Romanian-born German writer Herta Mueller won the Nobel literature prize on Thursday, saying Nicolae Ceausescu's brutal dictatorship compelled her to write of how a powerful few can dominate and destroy a nation.

The Swedish Academy paid tribute to Mueller who, with the concentration of poetry and the frankness of prose, depicts the landscape of the dispossessed, when announcing the 10 million Swedish crown ($1.4 million) award.

Mueller is known for works such as The Land of Green Plums which she dedicated to Romanian friends killed under Ceausescu's Communist rule and The Appointment in which a Romanian woman sews notes saying Marry Me into men's suits bound for Italy.

My writing was always about how a dictatorship arises, how a situation is able to occur where a handful of powerful people dominate a country and the country disappears, and there is only the state left, Mueller told reporters in Berlin.

Mueller, whose mother was sent to a Soviet work camp for five years, was herself harassed by the Securitate secret police after refusing to become an informer. She left Romania with her husband Richard Wagner in 1987, two years before Ceausescu was overthrown and executed, and now lives in Berlin.

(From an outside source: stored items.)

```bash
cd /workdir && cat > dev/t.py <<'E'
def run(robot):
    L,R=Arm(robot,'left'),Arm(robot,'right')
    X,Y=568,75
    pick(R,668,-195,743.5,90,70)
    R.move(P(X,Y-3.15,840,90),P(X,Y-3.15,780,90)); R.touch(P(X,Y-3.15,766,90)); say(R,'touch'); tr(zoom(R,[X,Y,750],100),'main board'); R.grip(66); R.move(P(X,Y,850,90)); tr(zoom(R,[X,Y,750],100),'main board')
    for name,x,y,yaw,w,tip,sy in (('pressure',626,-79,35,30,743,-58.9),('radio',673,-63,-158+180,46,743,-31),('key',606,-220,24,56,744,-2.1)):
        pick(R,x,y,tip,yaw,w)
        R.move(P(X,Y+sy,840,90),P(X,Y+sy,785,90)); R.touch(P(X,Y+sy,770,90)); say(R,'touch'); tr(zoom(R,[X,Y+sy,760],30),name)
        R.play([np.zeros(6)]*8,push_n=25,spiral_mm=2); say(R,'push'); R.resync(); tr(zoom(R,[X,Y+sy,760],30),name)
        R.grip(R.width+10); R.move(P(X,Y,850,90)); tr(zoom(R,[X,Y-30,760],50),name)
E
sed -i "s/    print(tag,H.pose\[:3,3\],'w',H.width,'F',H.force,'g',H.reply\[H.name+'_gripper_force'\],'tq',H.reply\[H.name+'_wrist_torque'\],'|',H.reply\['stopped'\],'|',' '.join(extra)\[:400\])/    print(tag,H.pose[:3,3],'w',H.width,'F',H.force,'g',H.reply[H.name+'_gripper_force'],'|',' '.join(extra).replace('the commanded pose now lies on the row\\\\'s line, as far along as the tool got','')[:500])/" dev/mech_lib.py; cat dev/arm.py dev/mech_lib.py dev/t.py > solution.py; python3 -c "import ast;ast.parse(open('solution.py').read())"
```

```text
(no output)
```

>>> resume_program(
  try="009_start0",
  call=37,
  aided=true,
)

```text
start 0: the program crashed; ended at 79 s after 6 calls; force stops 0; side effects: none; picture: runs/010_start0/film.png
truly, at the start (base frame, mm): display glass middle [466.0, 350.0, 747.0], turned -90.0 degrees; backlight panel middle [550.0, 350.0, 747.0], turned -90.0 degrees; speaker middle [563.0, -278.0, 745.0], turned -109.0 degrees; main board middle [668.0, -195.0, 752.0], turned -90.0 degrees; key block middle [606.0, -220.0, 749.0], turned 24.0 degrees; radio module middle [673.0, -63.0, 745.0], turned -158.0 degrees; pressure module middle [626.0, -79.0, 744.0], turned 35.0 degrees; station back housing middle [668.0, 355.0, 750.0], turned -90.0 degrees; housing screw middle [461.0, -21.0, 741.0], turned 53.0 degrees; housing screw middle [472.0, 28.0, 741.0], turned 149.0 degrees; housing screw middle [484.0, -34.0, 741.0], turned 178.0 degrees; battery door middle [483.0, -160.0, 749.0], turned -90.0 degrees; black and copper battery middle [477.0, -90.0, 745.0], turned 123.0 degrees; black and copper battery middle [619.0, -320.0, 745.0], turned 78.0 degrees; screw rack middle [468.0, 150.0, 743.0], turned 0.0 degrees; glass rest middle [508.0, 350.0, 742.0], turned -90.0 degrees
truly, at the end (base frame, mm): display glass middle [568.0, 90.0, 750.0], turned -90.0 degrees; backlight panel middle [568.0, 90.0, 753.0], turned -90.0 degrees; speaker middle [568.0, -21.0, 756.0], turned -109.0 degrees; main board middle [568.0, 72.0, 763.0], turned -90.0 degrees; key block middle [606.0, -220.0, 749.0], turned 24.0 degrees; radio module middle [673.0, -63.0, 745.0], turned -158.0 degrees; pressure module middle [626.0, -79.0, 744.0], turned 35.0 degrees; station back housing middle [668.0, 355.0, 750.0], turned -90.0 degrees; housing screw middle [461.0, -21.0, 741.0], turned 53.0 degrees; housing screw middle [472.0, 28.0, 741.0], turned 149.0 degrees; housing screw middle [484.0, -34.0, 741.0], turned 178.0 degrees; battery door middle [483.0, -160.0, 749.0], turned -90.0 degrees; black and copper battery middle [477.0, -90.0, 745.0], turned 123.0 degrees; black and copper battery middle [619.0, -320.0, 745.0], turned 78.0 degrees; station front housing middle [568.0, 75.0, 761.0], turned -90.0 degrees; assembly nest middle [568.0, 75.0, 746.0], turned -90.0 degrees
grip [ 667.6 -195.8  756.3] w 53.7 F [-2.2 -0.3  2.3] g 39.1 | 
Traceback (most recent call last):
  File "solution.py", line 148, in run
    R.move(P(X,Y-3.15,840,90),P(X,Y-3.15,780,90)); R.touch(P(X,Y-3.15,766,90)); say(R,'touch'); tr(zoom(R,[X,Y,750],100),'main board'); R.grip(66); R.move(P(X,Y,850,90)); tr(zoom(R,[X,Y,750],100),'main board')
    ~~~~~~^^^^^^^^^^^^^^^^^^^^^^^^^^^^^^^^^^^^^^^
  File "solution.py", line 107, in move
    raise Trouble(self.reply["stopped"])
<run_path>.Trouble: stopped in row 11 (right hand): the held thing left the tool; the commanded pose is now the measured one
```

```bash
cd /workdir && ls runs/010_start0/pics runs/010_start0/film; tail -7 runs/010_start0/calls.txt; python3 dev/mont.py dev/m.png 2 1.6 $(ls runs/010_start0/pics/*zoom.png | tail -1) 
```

I think literature always emerges from things that have damaged someone, and there is a kind of literature where the authors don't chose their subject, but deal with one that was thrust upon them, she said. I'm not the only writer like that.

CENSORED IN ROMANIA

Mueller made her debut in 1982 with a collection of short stories, Niederungen, which was censored in Romania. In it, and in her book Drueckender Tango (Oppressive Tango) published two years later, she wrote about corruption and repression in the German-speaking village of Nitzkydorf where she was born.

From now, I can say our village does exist on the map, Nitzkydorf Mayor Ioan Mascovescu told Romania's Realitatea TV on hearing that Mueller had become a Nobel laureate.

Mueller said she had been certain she would never win the prize. I am not the winner, it's my books, and they are finished works and not me, not me personally, the 56-year-old said. I still can't believe it, it still hasn't hit home. I didn't expect it, I was certain that it wouldn't happen.

Mueller, whose father served in the Waffen SS in World War Two, studied German and Romanian literature at university in Timisoara where she associated with Aktionsgruppe Banat, a group of authors who opposed Ceausescu and sought freedom of speech.

She paid tribute to her adopted country of Germany. This country saved me. When I arrived in 1987, I could finally breathe, said Mueller. And when the dictatorship collapsed I felt I was no longer threatened.

Her latest novel Atemschaukel (Everything I Possess I Carry With Me), about a 17-year-old youth who is deported to a Ukrainian labor camp, was described by one German reviewer as phenomenal, moving and humbling.

Prize-winners over the last decade have been dominated by Europeans and some have criticized the Academy as being too narrow-minded in its world outlook. Mueller, also known as a poet and essayist, is the 12th woman to win the Nobel prize for literature since it was set up in 1901.

Fellow laureate, Imre Kertesz of Hungary who is a friend of Mueller, told MTI news agency, I am enthralled, adding, Herta Mueller has endured many hardships, she arrived tormented in Berlin from Romania in 1987.

Criticism of comments last year by then Permanent Secretary Horace Engdahl, who said that Americans did not participate in literature's big dialogue, had led to speculation the committee might choose an American this year.

Bookmakers had Israeli novelist Amos Oz as favorite to win this year's prize, with Americans Joyce Carol Oates and Philip Roth as leading contenders.